Later in the book, the Saracen is envisioning the result of the smallpox outbreak: “In the short term, the world would close down and travel be rendered impossible, as nations sought safety in quarantine and isolation. Some would be more successful than others and though a billion people had died from smallpox in the hundred years before its eradication, nothing like it had ever happened in the modern world – not even AIDS – and nobody could predict where the rivers of infection would flood and where they would turn.”
The book was published in 2014 and should serve as a warning in 2020.

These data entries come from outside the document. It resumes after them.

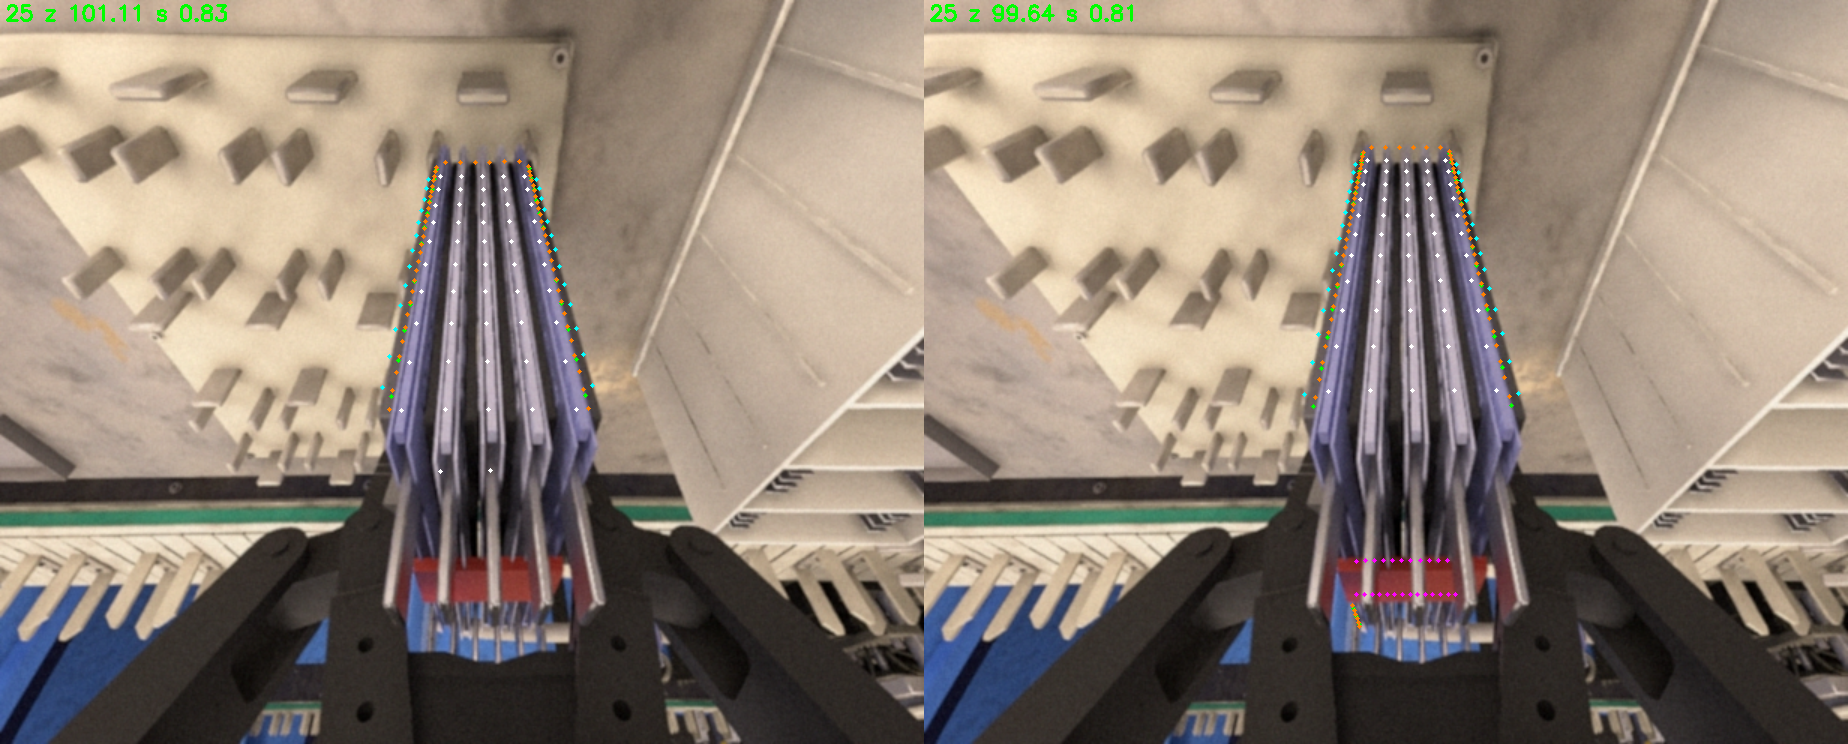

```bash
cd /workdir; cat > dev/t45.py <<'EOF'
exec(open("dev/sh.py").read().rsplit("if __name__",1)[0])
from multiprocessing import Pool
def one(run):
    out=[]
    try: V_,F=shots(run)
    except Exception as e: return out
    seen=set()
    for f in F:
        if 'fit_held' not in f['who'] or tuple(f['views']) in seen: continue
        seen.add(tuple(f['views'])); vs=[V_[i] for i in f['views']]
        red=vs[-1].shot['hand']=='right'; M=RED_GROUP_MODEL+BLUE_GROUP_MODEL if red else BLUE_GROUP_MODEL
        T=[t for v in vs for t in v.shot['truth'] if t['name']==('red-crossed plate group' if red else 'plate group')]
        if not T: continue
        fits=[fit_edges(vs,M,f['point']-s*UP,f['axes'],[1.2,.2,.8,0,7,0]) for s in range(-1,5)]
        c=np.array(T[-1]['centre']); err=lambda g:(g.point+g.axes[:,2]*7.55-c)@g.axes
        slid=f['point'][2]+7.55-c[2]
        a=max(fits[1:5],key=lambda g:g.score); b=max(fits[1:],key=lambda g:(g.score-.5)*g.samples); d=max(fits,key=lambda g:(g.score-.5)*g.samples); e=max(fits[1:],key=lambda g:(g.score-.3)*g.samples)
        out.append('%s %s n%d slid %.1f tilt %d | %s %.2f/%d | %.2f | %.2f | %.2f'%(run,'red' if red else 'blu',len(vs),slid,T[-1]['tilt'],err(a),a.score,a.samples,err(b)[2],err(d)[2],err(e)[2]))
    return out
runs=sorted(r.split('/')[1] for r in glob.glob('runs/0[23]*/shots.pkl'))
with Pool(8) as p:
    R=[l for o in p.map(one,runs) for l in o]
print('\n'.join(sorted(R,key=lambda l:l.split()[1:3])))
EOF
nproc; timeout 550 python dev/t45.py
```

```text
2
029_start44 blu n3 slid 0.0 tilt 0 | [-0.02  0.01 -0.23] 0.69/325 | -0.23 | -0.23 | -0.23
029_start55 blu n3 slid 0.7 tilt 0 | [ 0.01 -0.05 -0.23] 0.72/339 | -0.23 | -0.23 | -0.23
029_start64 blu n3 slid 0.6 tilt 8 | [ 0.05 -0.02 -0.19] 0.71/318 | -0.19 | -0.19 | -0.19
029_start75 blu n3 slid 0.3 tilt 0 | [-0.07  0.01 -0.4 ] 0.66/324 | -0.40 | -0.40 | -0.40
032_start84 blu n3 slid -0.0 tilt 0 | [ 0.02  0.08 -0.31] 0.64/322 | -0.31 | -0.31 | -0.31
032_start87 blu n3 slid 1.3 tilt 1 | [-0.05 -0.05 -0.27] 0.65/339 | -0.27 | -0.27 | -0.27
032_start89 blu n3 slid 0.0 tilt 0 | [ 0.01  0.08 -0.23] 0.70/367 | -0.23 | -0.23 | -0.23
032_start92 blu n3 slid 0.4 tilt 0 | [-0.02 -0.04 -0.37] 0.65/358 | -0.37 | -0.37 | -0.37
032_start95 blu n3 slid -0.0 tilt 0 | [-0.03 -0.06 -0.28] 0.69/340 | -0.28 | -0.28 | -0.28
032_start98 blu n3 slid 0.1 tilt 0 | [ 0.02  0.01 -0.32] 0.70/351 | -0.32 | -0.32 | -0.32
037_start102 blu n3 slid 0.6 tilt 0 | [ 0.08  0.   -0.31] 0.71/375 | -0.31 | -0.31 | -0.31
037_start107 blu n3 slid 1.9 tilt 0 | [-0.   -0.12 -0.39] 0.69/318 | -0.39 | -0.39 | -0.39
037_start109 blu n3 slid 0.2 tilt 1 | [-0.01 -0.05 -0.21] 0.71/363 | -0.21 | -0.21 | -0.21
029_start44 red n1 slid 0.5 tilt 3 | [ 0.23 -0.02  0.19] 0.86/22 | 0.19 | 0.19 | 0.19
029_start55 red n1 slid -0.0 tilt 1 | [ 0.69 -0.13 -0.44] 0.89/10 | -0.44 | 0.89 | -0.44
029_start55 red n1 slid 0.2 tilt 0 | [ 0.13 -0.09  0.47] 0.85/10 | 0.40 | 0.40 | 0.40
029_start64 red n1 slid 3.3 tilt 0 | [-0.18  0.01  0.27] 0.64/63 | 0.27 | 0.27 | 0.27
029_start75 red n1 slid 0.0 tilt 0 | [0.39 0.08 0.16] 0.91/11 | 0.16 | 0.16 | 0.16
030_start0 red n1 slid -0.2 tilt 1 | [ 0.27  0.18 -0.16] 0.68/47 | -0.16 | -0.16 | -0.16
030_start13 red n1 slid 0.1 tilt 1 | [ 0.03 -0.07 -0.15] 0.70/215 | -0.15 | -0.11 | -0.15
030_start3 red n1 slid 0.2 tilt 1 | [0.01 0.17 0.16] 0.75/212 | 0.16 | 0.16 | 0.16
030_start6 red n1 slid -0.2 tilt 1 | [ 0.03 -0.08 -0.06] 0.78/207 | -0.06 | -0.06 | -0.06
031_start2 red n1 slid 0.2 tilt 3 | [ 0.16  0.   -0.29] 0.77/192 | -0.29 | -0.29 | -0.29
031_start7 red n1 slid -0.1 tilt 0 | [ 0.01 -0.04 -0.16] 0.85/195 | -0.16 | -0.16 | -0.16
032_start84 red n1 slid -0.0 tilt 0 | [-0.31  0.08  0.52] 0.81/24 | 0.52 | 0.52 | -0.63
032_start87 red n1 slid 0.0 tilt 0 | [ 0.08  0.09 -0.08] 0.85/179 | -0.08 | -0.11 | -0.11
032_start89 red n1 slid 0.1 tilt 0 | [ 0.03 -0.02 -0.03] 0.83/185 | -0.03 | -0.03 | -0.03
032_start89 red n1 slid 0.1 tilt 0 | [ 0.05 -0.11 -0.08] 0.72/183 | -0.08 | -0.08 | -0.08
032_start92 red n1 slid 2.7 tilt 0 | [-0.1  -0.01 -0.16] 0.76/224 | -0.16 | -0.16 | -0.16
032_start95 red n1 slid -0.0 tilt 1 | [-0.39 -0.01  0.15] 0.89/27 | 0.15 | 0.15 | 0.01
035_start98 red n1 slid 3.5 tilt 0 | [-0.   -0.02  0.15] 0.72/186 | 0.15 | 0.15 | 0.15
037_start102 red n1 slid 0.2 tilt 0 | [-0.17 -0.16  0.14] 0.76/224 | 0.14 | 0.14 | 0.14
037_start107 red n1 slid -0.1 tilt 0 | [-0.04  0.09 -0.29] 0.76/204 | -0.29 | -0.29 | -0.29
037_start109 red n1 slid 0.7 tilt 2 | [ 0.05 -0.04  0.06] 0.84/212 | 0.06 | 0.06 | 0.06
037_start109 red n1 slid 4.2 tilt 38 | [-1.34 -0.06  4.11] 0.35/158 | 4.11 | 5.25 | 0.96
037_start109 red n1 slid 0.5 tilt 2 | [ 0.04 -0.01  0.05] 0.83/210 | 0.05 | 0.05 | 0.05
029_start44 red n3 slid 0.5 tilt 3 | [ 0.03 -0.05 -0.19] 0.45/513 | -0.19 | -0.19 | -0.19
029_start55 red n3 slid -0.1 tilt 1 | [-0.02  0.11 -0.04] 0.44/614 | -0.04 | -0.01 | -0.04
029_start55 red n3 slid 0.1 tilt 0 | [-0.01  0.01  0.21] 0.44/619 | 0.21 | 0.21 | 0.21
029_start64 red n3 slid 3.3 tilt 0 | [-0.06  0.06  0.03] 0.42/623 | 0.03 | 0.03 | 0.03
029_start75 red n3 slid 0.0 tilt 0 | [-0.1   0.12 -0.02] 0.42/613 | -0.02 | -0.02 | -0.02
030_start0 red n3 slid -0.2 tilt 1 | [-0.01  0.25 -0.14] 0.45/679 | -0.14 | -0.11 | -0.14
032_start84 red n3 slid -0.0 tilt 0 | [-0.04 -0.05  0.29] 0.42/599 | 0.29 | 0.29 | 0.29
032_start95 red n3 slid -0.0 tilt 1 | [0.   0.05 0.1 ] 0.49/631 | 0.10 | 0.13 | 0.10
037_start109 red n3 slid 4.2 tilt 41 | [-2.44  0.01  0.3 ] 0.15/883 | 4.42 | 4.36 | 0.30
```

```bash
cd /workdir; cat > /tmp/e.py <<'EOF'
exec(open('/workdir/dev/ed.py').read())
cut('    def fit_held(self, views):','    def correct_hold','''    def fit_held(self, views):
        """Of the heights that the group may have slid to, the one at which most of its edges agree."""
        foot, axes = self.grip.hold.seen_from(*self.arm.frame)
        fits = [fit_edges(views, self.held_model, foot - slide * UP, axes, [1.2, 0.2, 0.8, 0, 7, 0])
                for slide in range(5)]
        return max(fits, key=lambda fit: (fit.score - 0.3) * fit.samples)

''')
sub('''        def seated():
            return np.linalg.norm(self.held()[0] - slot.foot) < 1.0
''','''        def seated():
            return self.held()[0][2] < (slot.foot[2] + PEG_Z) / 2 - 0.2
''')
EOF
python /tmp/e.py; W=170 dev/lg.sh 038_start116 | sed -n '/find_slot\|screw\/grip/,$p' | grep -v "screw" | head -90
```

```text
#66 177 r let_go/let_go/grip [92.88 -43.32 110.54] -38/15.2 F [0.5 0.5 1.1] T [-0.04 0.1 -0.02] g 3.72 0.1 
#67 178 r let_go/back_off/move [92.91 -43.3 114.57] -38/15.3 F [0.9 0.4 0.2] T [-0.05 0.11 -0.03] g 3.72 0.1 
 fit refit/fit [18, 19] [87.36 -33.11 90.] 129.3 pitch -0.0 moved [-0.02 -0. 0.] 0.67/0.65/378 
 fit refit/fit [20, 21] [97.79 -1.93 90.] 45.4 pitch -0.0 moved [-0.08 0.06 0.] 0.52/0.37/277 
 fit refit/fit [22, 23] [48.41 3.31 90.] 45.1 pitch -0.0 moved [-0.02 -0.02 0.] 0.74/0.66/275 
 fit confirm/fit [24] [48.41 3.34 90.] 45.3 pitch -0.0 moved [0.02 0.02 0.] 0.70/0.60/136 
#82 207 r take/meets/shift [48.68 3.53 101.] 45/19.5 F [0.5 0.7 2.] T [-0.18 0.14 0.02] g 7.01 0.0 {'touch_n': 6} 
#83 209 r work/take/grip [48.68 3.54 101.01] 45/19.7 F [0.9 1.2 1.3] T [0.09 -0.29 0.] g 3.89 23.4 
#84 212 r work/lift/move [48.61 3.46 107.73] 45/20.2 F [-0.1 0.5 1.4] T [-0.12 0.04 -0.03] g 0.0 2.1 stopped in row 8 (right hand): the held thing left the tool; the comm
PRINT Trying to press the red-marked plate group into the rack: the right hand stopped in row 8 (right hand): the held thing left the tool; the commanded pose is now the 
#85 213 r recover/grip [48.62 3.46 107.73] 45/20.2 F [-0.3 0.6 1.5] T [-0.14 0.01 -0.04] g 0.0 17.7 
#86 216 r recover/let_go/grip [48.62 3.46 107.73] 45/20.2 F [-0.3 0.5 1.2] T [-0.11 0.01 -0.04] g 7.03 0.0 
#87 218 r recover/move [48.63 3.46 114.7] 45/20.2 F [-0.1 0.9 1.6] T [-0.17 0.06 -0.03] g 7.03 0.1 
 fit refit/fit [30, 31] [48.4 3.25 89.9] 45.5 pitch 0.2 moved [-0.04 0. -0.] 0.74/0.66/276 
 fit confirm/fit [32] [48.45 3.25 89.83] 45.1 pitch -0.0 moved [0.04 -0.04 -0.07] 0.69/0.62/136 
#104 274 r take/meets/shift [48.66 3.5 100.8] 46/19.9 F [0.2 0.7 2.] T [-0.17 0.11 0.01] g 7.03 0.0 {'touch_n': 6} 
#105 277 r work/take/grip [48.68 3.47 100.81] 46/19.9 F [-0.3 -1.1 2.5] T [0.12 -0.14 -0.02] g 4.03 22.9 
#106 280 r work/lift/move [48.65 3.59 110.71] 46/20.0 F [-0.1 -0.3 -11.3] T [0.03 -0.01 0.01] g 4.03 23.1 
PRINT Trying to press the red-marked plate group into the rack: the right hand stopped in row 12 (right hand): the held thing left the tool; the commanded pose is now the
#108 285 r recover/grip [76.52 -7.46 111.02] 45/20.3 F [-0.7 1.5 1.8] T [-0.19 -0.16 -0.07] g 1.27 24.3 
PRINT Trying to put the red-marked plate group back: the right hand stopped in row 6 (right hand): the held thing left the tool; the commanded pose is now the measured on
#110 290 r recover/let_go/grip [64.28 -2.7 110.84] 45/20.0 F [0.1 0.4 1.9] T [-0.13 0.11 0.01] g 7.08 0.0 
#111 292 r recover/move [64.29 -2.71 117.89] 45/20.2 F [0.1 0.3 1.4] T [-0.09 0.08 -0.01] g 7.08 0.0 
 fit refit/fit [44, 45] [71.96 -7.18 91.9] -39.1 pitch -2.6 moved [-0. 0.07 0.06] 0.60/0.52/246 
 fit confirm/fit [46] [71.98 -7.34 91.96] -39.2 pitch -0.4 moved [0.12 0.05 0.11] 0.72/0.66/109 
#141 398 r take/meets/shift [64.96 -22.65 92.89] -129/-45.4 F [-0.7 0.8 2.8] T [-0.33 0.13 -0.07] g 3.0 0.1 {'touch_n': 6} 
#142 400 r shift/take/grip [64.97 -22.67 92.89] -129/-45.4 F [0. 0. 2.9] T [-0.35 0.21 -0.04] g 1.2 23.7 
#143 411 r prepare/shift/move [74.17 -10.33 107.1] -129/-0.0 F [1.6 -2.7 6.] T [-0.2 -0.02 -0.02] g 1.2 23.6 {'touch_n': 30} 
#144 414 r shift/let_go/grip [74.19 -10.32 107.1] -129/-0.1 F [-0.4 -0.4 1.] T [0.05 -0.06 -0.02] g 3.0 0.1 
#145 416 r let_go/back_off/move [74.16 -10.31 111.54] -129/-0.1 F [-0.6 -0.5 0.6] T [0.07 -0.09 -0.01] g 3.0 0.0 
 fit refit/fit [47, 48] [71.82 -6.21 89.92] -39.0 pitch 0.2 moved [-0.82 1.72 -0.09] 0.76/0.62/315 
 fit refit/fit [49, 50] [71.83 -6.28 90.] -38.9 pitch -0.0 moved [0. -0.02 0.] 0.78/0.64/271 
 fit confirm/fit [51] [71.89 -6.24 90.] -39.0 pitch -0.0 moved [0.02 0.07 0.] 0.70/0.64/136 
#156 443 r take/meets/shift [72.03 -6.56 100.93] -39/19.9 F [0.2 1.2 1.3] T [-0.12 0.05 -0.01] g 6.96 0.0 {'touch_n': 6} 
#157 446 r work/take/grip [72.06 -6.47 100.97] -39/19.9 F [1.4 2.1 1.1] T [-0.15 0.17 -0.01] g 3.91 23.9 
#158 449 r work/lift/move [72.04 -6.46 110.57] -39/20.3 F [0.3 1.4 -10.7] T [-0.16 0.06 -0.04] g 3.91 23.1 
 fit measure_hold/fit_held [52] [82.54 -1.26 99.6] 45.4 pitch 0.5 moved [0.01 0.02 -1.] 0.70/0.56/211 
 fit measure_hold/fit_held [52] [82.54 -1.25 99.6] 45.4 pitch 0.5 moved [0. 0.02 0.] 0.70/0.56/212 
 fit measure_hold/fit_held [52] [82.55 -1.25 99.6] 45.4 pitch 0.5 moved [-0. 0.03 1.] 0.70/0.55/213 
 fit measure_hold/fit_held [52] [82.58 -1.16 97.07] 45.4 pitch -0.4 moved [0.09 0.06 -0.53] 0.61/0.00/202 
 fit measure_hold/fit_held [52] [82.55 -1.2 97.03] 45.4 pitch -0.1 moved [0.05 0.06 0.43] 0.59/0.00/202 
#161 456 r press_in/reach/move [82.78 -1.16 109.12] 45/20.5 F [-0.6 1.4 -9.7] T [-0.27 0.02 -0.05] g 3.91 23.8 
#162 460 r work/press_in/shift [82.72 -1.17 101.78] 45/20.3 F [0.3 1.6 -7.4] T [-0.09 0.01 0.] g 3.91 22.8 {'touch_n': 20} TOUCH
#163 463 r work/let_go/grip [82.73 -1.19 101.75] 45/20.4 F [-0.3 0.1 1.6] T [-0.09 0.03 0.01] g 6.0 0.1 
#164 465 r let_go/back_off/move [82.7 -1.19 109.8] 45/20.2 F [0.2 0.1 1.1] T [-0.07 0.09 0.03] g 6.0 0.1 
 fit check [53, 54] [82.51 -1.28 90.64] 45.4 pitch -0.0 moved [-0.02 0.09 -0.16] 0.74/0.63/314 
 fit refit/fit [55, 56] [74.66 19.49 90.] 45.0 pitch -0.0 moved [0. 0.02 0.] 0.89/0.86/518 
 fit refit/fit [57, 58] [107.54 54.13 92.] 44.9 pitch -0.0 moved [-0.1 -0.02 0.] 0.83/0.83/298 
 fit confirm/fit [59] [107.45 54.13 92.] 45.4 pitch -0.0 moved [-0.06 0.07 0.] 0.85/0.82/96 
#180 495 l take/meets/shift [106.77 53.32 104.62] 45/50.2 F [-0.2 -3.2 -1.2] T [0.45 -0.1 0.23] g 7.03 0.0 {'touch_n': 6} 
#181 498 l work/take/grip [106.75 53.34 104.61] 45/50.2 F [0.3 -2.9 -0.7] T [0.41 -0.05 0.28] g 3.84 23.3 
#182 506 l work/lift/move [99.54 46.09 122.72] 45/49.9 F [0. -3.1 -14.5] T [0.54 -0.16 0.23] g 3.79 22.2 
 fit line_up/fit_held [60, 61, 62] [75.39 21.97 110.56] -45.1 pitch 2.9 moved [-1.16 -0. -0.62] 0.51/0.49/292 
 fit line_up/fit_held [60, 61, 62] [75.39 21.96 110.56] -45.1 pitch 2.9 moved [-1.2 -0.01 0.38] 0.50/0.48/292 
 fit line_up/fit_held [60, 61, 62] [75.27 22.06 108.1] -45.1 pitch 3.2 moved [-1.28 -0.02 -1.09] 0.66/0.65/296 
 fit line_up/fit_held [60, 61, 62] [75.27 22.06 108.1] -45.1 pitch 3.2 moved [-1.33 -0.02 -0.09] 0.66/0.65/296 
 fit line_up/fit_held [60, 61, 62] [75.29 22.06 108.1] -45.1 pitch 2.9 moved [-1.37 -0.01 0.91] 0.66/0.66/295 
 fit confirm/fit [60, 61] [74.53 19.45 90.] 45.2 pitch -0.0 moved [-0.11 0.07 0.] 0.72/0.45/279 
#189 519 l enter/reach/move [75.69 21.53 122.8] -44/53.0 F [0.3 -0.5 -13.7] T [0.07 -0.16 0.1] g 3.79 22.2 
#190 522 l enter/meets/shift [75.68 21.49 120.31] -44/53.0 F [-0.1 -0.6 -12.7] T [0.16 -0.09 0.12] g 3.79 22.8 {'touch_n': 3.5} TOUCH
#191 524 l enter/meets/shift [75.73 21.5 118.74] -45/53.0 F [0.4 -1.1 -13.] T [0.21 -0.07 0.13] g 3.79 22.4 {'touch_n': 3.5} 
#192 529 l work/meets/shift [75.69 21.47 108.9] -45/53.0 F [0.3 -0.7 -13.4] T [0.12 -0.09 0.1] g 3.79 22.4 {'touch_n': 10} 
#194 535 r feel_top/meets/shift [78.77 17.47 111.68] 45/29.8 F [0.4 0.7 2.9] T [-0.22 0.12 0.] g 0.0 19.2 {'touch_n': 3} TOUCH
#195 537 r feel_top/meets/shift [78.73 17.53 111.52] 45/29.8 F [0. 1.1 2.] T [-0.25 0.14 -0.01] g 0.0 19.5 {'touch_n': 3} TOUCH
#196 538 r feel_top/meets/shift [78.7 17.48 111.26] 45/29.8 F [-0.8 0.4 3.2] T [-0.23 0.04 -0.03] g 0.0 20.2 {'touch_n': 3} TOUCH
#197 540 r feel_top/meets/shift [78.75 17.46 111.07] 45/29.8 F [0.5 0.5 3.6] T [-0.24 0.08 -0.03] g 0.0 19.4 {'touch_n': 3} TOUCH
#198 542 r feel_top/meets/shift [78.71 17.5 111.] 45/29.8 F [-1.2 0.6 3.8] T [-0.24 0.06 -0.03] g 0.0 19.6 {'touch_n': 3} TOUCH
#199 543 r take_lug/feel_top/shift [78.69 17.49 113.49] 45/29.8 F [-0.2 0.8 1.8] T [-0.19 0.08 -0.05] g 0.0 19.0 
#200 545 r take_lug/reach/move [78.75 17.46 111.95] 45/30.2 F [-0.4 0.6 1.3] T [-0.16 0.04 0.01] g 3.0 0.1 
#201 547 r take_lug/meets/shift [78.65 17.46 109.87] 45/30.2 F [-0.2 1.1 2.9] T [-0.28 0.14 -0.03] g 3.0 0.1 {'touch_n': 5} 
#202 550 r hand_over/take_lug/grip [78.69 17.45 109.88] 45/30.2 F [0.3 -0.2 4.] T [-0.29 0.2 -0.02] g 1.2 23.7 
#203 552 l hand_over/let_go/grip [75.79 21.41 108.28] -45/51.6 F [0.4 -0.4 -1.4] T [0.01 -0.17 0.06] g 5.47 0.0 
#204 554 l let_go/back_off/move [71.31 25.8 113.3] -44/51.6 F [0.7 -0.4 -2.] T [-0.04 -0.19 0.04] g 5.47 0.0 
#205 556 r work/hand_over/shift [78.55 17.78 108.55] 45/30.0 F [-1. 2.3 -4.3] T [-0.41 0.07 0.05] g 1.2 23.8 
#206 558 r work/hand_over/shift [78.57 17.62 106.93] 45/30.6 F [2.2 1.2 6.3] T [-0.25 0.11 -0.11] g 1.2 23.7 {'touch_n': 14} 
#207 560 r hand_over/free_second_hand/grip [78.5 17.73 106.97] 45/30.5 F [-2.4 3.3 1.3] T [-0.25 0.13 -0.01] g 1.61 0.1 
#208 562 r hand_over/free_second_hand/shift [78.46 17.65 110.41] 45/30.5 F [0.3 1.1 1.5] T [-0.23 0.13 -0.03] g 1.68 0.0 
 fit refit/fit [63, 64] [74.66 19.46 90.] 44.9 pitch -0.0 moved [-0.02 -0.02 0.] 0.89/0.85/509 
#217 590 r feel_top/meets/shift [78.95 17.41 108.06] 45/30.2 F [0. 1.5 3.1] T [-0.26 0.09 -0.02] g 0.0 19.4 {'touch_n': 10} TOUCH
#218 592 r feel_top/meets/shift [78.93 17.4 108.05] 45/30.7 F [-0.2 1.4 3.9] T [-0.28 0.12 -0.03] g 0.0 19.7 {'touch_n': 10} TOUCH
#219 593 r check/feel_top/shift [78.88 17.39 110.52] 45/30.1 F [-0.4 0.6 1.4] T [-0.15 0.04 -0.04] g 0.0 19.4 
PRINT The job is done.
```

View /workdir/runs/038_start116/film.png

New evidence in the form of FBI memos has turned up showing that the Bureau not only conducted a sting operation in order to ensnare Trump’s National Security Advisor Michael Flynn but got him to confess to lying to the FBI by threatening to prosecute his son if he didn’t.
If Attorney General William Barr doesn’t start cleaning house at the FBI, he will be as culpable as Eric Holder and Loretta Lynch.
The fact that the likes of James Comey, Andrew McCabe, Peter Strzok, Bruce Ohr, Lisa Page, James Clapper and Michael Hayden, all members of the fascistic Dark State, are still running around loose is proof that the justice system in America is two-tiered, one set of laws and rules for the rabble and another for those who work or who have ever worked for the federal government.
Arthur Hershey passed along a list that is titled “Oxymorons,” but I think they’re more like word ticklers, but I’ll let you decide:
Doesn’t it seem odd that the third hand on a watch is called the second hand?
Why do we say something is out of whack? What is a whack?
Why does “slow down” and “slow up” mean the same thing?
Why does “fat chance” and “slim chance” mean the same thing?
Why do tugboats push their barges?
Why do people sing “Take Me Out to the Ballgame” when they’re already there?
Why are they called “stands” when they’re made for sitting?
Why is it called “after dark” when it is really “after light”?
Doesn’t “expecting the unexpected” make the unexpected expected?
Why do “overlook” and “oversee” mean opposite things?
Why is “phonics” not spelled the way it sounds?
If love is blind, why is lingerie so popular?
If you are cross-eyed and have dyslexia, can you read all right?
Why do we put suits in garment bags and garments in a suitcase?
Why do we drive on a parkway and park on a driveway?
Why do we wash bath towels? Aren’t we clean when we use them?
How come “abbreviated” is such a long word?